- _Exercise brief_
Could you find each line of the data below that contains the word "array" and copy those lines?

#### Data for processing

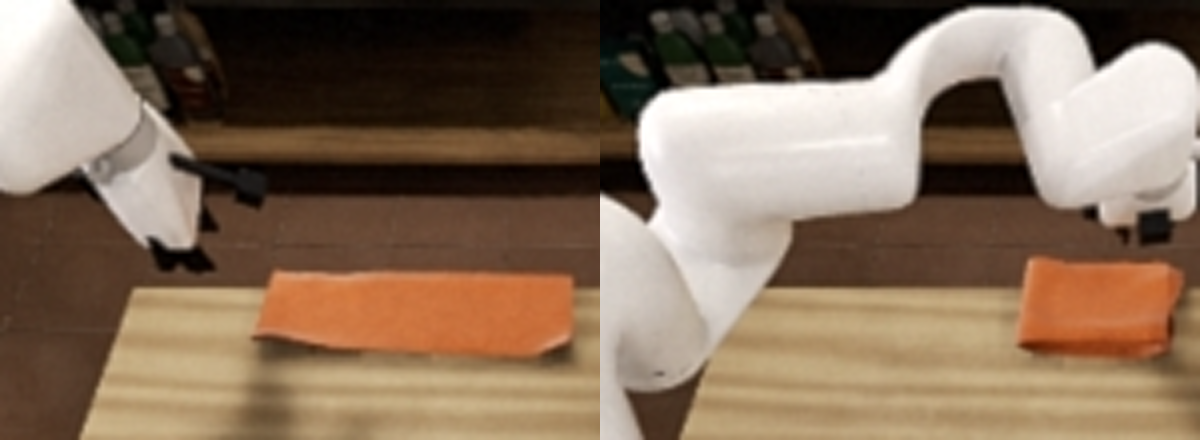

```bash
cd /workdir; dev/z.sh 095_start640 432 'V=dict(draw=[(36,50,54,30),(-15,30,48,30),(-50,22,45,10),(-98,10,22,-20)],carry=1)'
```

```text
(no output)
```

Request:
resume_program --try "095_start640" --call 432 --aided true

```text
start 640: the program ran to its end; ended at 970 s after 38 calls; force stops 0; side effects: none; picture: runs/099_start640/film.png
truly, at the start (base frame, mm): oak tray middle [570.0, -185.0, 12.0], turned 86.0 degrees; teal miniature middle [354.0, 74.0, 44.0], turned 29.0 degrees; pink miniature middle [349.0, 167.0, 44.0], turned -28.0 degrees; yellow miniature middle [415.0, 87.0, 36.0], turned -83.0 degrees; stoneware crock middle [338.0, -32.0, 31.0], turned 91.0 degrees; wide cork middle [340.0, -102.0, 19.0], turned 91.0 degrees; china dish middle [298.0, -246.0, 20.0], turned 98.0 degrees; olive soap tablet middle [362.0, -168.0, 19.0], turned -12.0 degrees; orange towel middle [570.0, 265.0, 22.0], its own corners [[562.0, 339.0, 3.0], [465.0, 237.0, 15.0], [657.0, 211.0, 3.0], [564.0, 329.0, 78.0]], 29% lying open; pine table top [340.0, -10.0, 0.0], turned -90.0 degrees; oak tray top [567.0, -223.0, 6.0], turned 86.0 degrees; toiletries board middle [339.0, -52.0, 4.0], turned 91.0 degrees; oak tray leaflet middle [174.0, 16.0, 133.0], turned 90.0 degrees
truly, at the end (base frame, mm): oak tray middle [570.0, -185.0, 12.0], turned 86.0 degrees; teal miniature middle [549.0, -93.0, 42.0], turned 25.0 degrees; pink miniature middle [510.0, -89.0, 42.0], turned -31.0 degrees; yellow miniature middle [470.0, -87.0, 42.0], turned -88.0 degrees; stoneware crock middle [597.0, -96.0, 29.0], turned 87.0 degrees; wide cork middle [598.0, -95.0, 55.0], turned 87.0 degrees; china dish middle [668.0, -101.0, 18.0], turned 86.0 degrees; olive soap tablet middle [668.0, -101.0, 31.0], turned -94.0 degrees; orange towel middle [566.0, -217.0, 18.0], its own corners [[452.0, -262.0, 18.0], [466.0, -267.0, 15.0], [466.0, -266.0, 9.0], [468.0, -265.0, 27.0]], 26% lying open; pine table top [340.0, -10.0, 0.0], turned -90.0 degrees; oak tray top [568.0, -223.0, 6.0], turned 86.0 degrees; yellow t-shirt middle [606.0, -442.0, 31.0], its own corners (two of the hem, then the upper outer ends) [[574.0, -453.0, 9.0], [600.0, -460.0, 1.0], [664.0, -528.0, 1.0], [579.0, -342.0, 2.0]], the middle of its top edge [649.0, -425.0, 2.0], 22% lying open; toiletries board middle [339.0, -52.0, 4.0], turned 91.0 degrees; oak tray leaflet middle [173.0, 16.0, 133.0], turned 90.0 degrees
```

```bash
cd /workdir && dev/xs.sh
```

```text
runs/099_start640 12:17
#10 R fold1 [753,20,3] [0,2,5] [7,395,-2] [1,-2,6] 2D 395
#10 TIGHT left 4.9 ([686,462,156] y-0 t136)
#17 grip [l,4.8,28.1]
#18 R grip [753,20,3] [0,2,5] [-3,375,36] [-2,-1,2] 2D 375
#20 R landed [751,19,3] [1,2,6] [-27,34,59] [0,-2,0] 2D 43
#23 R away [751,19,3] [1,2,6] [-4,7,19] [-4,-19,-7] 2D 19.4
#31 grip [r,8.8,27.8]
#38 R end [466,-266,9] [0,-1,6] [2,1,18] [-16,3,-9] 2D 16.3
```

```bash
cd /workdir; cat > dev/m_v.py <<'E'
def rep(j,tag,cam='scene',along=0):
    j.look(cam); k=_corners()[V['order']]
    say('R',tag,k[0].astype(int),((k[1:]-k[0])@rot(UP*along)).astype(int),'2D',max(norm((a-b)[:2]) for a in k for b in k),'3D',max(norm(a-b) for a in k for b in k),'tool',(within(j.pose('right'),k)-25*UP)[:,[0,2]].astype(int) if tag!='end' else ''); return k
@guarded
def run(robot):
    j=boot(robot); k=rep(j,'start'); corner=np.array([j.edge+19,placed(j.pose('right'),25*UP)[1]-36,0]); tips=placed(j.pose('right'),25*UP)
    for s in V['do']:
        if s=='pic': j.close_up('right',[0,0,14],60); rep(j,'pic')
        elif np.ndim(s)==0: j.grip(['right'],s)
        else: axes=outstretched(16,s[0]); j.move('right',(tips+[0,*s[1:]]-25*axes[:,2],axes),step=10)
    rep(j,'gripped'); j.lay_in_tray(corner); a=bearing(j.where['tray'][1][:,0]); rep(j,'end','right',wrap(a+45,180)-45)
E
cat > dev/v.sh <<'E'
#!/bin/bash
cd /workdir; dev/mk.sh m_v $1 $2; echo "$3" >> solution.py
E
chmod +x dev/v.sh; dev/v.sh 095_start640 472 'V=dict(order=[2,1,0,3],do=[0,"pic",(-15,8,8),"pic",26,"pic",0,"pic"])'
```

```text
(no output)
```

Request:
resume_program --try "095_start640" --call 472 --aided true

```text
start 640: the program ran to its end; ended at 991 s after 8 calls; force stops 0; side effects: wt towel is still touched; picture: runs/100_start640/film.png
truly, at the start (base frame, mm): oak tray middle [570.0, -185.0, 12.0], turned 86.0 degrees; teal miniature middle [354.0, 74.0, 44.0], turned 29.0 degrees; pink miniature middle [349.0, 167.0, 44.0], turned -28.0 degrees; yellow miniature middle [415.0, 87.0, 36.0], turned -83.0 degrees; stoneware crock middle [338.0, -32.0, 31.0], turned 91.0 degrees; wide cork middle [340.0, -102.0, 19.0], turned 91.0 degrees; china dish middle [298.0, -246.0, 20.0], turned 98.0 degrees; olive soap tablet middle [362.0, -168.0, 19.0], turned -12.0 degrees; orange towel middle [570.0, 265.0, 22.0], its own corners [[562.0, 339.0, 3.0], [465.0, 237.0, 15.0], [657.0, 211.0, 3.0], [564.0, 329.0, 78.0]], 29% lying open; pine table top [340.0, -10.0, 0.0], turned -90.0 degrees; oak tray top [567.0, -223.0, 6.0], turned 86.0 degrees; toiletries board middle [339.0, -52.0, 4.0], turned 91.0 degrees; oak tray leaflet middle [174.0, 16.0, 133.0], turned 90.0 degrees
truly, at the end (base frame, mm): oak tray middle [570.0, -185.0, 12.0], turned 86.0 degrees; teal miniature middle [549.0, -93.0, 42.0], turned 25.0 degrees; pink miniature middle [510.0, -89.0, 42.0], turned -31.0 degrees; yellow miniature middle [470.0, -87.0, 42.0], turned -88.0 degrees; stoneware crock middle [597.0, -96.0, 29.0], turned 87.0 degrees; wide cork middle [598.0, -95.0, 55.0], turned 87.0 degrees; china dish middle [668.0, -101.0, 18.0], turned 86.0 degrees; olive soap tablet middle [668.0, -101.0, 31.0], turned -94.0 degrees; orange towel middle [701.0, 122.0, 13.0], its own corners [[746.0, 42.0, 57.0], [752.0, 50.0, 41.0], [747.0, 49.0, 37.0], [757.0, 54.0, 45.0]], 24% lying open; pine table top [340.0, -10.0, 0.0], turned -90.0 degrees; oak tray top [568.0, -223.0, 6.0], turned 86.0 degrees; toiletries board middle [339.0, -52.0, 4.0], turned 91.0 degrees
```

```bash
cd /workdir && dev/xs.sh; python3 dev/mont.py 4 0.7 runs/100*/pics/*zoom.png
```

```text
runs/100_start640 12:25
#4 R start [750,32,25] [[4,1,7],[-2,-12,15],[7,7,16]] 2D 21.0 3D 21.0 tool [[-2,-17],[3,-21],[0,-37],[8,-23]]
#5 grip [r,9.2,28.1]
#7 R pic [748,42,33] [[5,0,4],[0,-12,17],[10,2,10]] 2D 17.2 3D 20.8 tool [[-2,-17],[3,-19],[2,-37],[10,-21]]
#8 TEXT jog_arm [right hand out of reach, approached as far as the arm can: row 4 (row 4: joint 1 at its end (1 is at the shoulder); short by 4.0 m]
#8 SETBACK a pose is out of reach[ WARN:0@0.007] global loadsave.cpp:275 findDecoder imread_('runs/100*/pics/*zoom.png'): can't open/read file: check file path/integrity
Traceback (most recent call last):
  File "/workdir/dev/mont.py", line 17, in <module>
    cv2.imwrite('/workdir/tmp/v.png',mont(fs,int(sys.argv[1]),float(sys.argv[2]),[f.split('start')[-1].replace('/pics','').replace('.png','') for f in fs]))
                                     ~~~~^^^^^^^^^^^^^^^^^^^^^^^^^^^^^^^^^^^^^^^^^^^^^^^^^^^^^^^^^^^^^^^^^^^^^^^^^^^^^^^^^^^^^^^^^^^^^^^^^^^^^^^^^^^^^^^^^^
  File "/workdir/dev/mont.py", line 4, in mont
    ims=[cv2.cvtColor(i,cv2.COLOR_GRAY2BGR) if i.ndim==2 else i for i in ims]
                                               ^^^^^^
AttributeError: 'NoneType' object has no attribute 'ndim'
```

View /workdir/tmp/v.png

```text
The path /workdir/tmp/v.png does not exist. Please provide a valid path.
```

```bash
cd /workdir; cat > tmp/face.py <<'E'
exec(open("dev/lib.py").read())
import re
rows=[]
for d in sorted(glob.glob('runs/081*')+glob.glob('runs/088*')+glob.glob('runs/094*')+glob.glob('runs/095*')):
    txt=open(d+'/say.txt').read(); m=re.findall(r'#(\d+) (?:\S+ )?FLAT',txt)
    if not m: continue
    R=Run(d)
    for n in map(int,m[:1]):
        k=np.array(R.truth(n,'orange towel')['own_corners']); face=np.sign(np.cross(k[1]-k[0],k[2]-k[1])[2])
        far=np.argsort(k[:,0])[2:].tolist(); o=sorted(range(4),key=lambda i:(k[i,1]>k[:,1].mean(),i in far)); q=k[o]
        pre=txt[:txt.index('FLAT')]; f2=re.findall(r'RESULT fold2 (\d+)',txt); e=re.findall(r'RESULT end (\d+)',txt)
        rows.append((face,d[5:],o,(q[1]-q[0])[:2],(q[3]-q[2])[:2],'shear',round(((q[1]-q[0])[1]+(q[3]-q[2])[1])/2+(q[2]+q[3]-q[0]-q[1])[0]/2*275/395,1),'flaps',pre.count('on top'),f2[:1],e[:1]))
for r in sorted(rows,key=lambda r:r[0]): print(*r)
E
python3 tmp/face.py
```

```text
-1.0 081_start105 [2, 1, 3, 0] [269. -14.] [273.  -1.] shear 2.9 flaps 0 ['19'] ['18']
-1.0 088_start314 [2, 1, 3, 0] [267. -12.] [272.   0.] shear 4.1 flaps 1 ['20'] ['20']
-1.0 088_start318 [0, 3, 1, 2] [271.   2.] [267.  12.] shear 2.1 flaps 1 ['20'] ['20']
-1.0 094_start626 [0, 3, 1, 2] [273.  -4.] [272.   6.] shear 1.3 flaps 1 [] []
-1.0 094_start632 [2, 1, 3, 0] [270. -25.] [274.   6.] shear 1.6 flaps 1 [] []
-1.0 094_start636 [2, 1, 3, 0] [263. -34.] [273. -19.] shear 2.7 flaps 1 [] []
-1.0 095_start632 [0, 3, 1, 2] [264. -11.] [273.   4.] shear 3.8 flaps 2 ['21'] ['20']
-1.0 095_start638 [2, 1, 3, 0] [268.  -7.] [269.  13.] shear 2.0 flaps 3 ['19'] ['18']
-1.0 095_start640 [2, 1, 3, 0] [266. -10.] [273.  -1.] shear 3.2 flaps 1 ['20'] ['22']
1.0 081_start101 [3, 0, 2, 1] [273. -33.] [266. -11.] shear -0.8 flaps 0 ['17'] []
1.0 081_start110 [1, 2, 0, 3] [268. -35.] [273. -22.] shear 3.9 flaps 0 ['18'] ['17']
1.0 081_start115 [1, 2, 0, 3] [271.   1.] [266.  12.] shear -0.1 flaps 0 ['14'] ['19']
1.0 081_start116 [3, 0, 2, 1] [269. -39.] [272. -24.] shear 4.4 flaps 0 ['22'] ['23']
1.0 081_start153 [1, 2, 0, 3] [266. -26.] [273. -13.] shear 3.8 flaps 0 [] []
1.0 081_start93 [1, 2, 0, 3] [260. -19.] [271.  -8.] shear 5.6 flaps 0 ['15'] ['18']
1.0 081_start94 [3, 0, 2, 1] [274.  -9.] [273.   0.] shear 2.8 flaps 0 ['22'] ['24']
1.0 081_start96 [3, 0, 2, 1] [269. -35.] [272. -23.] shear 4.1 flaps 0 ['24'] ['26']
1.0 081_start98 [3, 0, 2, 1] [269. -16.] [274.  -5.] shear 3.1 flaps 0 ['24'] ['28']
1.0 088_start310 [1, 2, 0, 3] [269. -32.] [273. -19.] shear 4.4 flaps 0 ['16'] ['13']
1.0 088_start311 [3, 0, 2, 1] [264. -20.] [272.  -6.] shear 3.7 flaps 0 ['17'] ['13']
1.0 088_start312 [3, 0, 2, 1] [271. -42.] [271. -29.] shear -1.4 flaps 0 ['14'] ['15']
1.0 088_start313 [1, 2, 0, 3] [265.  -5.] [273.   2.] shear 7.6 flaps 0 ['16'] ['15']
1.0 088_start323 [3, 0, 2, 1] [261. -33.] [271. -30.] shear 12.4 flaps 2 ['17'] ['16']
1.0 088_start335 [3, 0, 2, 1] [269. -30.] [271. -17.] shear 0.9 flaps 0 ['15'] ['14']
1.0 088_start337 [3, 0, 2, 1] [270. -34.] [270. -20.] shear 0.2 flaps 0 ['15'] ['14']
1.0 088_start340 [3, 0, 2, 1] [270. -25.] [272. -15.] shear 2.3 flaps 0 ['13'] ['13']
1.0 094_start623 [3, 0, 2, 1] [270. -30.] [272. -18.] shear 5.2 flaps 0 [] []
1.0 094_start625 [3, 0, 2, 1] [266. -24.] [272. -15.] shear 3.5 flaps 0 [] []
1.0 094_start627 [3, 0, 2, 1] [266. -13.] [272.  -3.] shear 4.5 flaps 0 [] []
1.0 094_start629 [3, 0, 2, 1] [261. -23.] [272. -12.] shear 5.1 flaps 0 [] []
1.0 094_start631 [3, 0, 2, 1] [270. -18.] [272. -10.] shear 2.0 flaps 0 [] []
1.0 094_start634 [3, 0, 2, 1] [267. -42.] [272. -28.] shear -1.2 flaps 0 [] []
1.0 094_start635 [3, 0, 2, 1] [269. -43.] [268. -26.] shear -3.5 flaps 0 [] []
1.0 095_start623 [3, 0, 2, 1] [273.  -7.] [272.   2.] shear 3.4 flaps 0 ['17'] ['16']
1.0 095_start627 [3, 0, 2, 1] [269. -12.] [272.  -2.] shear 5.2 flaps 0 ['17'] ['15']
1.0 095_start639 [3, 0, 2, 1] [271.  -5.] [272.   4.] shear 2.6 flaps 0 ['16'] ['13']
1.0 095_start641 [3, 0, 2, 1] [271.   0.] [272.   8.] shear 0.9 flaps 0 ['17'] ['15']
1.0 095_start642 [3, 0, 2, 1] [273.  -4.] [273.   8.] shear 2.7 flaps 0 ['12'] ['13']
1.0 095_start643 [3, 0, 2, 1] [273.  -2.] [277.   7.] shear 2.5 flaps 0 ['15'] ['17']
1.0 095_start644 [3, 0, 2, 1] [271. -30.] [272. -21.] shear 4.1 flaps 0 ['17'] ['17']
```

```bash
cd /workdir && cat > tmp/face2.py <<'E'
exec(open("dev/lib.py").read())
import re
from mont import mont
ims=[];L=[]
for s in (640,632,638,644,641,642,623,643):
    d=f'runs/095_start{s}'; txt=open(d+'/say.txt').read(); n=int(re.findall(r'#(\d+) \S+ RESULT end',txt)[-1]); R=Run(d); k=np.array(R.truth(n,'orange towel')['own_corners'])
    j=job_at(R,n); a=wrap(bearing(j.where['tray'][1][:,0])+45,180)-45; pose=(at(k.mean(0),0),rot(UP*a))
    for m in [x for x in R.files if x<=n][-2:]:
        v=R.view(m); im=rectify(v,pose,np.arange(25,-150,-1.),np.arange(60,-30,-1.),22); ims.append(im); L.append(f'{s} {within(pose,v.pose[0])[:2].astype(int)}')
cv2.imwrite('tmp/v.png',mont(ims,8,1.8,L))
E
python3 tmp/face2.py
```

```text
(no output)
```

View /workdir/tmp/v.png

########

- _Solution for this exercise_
    j=boot(robot); k=rep(j,'start'); corner=np.array([j.edge+19,placed(j.pose('right'),25*UP)[1]-36,0]); tips=placed(j.pose('right'),25*UP)
        k=np.array(R.truth(n,'orange towel')['own_corners']); face=np.sign(np.cross(k[1]-k[0],k[2]-k[1])[2])
    d=f'runs/095_start{s}'; txt=open(d+'/say.txt').read(); n=int(re.findall(r'#(\d+) \S+ RESULT end',txt)[-1]); R=Run(d); k=np.array(R.truth(n,'orange towel')['own_corners'])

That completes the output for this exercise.